Waktu pun berlalu, mendekati hari H keberangkatan. Kekhawatiran gw adalah tanggal 21-30 juni adalah gw ada kuliah SP. Tapi gakpapa lah, gw relain bolos seminggu. Persiapanpun udah gw lakuin, mulai dari nyusun itinerary sampai cari info2 tentang destinasi wisata. Nukerin duit ke dolar tapi lagi sial, rate dollar lagi mahal-mahalnya, sekitar 9500an. Mana rate dolar singapore juga mahal banget sekarang, 7500an per dolar. Setelah cari info di internet, ternyata di manila filipina nggak ada yang menarik sama sekali. Yaaah, salah pilih destinasi nih, korban promo airasia, hanya tertarik murahnya tapi disana nggak ada sama sekali. Ya sutralah..Menjelang hari keberangkatan, ternyata temen gw Fachri nggak bisa ikutan dalam backpacking kali ini. Selain itu, awa, teman gw, juga nggak bisa ikutan ke filipina. Dia nyusul langsung ke kinabalu, dan pesan tiket sendiri seharga 500ribu hanya untuk penerbangan jakarta-KL-Kinabalu. Okelah kalo begitu.

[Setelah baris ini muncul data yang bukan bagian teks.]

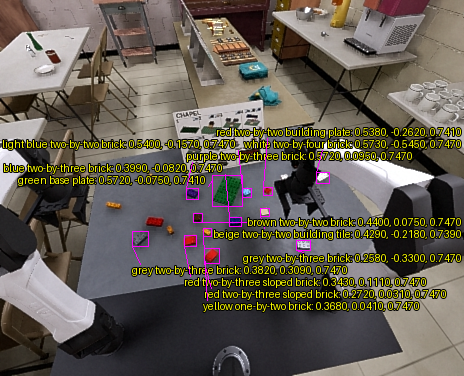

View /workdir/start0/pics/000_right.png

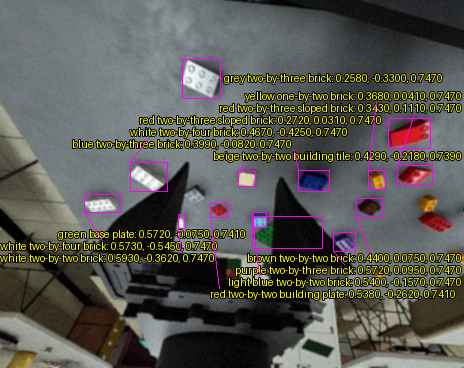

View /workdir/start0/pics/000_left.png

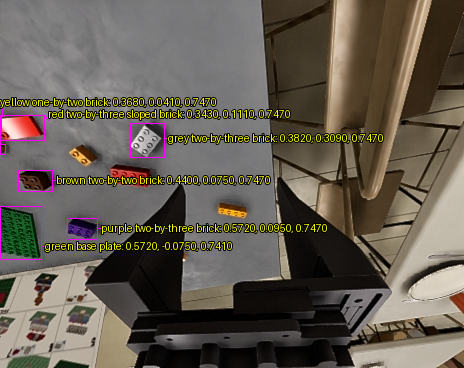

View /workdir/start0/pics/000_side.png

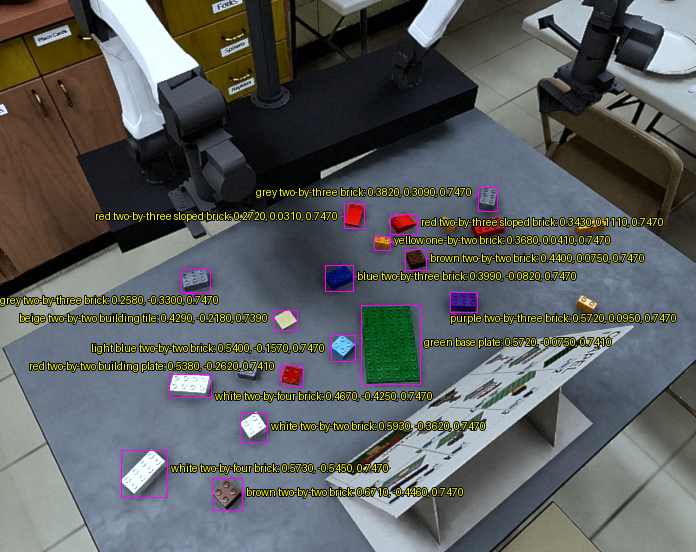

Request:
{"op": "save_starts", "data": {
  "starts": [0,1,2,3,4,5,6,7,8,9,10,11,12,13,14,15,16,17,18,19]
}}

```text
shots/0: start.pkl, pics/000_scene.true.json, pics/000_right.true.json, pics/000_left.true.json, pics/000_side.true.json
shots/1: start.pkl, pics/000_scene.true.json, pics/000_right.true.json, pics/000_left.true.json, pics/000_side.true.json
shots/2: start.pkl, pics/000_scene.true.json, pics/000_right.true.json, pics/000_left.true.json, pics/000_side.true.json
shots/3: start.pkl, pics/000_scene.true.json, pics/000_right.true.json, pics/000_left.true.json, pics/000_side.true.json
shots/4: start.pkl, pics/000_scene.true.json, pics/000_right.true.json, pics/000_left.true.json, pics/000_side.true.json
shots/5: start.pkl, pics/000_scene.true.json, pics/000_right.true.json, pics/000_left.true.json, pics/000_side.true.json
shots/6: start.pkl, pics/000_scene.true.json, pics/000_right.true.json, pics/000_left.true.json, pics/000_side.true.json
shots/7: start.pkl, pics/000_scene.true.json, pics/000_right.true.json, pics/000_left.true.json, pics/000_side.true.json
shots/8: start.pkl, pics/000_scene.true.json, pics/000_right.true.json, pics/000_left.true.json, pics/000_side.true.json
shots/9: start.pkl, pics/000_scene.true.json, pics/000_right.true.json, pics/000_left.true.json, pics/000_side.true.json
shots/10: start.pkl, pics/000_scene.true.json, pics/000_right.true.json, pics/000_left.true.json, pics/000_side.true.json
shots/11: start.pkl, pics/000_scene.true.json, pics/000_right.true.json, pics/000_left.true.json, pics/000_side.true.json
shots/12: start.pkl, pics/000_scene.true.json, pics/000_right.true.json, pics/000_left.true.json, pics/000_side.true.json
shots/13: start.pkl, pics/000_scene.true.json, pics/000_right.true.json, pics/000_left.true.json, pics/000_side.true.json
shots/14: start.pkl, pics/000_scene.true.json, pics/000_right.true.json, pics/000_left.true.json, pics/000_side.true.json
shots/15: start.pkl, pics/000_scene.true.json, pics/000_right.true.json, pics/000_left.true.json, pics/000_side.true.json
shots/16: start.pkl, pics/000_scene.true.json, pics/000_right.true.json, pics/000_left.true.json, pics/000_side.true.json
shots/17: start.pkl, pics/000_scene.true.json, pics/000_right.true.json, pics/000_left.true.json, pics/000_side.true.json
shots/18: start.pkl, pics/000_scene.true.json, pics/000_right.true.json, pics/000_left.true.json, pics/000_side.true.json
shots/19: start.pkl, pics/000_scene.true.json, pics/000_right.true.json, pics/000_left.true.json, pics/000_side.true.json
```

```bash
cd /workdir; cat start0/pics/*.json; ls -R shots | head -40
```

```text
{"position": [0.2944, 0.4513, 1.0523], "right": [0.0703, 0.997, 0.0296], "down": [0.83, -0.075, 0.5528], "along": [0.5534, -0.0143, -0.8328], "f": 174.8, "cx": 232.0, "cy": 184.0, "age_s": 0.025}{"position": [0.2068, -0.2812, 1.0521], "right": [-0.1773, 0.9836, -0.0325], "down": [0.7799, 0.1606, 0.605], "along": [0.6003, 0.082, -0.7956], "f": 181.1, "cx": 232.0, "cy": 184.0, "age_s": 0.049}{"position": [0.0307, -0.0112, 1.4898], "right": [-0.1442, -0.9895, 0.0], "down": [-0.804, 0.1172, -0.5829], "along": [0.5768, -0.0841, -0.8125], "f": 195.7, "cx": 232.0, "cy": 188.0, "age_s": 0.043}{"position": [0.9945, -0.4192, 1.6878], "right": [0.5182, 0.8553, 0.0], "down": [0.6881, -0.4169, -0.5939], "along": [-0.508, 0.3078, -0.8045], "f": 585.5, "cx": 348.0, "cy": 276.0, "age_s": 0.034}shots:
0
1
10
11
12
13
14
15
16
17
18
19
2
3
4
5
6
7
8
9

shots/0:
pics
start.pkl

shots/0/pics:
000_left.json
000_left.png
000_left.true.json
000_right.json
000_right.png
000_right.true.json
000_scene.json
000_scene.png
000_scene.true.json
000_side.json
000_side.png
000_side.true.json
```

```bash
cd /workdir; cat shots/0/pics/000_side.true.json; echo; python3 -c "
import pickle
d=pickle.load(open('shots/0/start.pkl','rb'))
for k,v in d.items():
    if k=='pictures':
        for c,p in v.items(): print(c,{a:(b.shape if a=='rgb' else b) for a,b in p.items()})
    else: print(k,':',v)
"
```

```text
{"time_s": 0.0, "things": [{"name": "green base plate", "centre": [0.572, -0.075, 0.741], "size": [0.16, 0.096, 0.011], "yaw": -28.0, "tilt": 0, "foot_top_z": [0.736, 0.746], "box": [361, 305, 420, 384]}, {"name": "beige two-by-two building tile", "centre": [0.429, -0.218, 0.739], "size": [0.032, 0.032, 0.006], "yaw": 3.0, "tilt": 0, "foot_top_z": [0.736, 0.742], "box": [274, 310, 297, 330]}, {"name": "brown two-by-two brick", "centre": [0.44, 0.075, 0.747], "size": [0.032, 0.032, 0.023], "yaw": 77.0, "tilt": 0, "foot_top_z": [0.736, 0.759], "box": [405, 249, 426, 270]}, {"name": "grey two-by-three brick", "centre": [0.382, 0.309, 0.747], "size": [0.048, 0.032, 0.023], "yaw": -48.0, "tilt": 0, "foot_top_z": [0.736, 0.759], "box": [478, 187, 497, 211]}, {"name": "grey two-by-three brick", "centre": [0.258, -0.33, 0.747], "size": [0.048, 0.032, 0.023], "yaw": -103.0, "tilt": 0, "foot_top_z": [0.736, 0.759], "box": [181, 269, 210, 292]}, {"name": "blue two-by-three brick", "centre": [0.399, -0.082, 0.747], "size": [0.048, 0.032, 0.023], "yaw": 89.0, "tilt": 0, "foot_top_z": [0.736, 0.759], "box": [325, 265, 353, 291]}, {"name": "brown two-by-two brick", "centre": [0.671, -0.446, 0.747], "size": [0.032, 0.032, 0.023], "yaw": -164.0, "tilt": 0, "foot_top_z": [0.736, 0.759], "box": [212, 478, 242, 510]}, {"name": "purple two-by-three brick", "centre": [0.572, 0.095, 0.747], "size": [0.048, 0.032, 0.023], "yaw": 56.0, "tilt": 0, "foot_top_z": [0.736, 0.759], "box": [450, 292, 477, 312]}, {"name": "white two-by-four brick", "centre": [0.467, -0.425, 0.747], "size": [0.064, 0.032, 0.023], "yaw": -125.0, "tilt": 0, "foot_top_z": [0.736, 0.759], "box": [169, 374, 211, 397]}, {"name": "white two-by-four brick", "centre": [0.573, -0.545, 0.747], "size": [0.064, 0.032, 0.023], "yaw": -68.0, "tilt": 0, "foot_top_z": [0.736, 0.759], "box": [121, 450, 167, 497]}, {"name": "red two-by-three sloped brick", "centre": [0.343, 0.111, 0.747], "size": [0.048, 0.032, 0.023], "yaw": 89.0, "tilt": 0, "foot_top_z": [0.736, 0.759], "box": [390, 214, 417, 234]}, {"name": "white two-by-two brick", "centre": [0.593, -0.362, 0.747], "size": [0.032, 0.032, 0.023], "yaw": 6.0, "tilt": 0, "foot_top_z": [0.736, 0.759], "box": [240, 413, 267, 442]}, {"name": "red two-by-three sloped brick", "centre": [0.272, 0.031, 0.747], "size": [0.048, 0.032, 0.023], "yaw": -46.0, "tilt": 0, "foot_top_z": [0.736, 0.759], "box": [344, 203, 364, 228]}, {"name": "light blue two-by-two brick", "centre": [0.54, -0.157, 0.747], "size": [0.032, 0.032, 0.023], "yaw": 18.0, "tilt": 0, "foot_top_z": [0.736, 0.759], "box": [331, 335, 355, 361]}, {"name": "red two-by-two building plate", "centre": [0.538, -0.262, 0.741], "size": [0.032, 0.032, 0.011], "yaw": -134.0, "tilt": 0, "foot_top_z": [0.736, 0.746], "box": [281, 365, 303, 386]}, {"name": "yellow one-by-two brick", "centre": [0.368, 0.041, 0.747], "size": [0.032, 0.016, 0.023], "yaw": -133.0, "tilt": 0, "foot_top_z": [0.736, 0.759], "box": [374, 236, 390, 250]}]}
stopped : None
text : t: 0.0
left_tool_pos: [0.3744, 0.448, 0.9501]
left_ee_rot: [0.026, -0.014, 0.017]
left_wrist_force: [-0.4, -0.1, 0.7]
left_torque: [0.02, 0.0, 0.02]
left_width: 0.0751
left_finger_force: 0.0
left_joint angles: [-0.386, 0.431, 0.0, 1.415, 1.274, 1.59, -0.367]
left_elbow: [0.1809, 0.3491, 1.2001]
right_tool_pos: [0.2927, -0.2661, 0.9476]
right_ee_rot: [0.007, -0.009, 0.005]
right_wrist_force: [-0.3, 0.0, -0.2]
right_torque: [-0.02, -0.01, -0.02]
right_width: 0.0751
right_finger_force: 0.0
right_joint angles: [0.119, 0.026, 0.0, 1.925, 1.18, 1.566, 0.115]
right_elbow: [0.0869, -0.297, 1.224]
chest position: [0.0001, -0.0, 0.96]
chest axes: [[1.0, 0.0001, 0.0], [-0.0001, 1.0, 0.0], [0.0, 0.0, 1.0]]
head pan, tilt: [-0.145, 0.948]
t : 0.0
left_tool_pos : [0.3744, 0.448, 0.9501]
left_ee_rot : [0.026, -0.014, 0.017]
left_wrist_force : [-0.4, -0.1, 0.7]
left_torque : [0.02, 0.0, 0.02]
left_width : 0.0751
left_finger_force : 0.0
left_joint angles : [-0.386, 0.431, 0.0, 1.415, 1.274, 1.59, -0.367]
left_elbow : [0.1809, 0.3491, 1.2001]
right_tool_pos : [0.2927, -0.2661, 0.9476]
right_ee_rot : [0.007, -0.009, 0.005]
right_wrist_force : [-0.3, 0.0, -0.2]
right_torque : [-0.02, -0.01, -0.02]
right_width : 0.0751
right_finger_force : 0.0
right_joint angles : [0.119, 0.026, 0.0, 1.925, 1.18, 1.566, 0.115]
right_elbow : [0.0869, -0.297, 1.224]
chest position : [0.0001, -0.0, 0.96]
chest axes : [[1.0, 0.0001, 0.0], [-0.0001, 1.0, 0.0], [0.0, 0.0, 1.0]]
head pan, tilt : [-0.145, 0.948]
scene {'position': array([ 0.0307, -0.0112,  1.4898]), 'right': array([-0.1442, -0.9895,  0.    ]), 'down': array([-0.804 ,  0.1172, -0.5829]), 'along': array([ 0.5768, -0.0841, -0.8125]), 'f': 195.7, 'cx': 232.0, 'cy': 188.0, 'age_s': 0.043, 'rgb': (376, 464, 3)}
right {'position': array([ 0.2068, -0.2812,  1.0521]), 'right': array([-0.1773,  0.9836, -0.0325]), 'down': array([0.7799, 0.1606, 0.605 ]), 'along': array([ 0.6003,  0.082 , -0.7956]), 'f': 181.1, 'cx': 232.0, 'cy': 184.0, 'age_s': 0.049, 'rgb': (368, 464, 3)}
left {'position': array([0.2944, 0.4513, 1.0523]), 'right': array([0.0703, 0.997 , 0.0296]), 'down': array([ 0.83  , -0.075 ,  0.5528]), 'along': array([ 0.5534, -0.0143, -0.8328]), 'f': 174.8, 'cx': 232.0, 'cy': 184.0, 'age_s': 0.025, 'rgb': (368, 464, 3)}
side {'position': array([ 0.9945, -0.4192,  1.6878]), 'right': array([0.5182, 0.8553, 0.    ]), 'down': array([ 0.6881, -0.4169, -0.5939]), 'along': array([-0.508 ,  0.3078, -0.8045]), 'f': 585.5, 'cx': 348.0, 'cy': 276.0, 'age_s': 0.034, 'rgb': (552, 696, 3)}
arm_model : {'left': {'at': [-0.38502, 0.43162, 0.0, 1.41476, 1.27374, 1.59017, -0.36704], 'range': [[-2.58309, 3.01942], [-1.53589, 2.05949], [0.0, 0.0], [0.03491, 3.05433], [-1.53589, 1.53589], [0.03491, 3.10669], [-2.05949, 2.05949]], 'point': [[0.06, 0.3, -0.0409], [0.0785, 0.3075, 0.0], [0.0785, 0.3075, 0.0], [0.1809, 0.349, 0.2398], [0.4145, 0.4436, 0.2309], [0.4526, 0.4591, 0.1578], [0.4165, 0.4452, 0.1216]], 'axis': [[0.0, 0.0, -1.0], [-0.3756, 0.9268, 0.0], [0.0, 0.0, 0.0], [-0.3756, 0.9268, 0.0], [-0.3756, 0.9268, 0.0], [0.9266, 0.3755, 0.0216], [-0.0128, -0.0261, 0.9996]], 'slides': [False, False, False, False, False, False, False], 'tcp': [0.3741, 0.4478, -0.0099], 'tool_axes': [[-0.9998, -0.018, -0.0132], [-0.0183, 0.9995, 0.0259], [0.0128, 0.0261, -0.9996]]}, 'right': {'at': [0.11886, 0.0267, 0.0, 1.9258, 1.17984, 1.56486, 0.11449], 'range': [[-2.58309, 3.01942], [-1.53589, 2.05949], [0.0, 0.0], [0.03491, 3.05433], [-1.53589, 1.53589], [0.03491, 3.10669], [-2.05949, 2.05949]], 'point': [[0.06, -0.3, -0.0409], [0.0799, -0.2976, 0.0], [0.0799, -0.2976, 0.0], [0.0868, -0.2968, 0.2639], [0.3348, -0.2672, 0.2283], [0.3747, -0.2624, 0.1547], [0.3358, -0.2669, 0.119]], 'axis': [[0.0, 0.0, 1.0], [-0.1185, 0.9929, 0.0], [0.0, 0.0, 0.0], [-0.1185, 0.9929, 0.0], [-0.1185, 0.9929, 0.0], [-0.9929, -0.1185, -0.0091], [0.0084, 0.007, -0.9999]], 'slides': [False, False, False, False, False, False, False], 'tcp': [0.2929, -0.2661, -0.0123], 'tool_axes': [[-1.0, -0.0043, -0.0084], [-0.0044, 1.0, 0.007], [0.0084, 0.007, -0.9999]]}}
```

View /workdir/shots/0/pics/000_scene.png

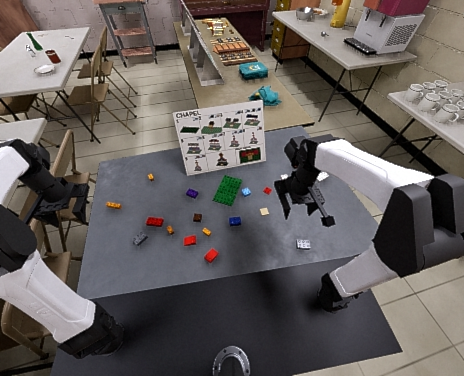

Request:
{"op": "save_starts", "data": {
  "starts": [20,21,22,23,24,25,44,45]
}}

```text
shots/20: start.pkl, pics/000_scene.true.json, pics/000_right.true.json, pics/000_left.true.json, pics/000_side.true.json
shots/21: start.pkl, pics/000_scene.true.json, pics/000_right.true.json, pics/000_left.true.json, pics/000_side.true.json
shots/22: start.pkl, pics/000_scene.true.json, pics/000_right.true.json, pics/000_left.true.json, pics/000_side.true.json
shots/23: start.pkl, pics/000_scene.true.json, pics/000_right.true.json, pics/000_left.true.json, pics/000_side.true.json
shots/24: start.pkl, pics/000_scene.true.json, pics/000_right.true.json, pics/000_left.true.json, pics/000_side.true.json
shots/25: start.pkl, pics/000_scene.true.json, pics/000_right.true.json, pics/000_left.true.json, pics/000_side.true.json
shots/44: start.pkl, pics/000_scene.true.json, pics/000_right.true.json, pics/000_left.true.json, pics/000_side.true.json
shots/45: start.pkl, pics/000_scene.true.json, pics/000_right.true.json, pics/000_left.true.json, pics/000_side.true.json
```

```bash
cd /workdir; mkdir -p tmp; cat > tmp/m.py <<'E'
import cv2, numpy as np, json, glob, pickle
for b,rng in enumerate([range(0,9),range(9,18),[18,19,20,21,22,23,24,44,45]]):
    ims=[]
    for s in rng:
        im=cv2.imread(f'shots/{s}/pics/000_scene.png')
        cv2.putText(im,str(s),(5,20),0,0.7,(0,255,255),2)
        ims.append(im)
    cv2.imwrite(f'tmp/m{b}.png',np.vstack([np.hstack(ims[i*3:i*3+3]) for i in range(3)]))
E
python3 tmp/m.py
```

Hari keberangkatan pun tiba. Kosan gw jadi tempat berkumpul, jam 3 sore sudah siap berangkat. Selepas sholat ashar kamipun berangkat. Saat itulah komitmen kami terhadap prinsip “backpacking semurah-murahnya ” telah kami langgar. Kami memutuskan berangkat ke bandara naik taksi “nyarter”, 200ribu untuk berlima. Sampai di bandara masih jam 6, sedangkan pesawat take-off pukul 8 malem. Ada waktu cukup untuk check in dan jalan2. 



Pukul  7 gw dan kawan2 sudah berada di ruang tunggu terminal 3 bandara Soetta. Terminal 3 ini adalah terminal baru, dan eksklusif 80% penerbangan dari terminal ini milik airasia. Dibandaing dengan terminal 1 dan 2 soetta, terminal 3 ini yang paling modern dan eco-friendly. Pukul 8 kami pun boarding dan disambut dengan pramugari QZ Indonesia Airasia. Sayang sekali, pukul 8 malem adalah waktu golden periode di Soetta. Walaupun kami sudah masuk pesawat jam 8 dan sudah siap untuk take-off, tapi karena kepadatan bandara soetta dan pilot belum mendapat clearance dari ATC, maka pesawat yang kami tumpangi pun harus menunggu lama dan akhirnya pada 8.45 baru benar-benar take off.. Whattt? 45 menit di dalam pesawat tanpa ngapa ngapain ? 


Pukul 12.00 waktu malaysia kamipun sampai di bandara LCCT KL. Setelah proses imigrasi, kami langsung menuju food garden yang ada di pojok bandara.  Ternyata food gardennya lagi dibersihin jadi ditutup. Akhirnya kami ambil posisi di samping foodgarden, disebelahnya yang langsung berhadapan dengan runway, gelap dan sepi. Kami makan nasi bungkus yang udah dibeli di warteg tadi sore. Selesai makan, capek, terus tidur disana beralaskan kardus.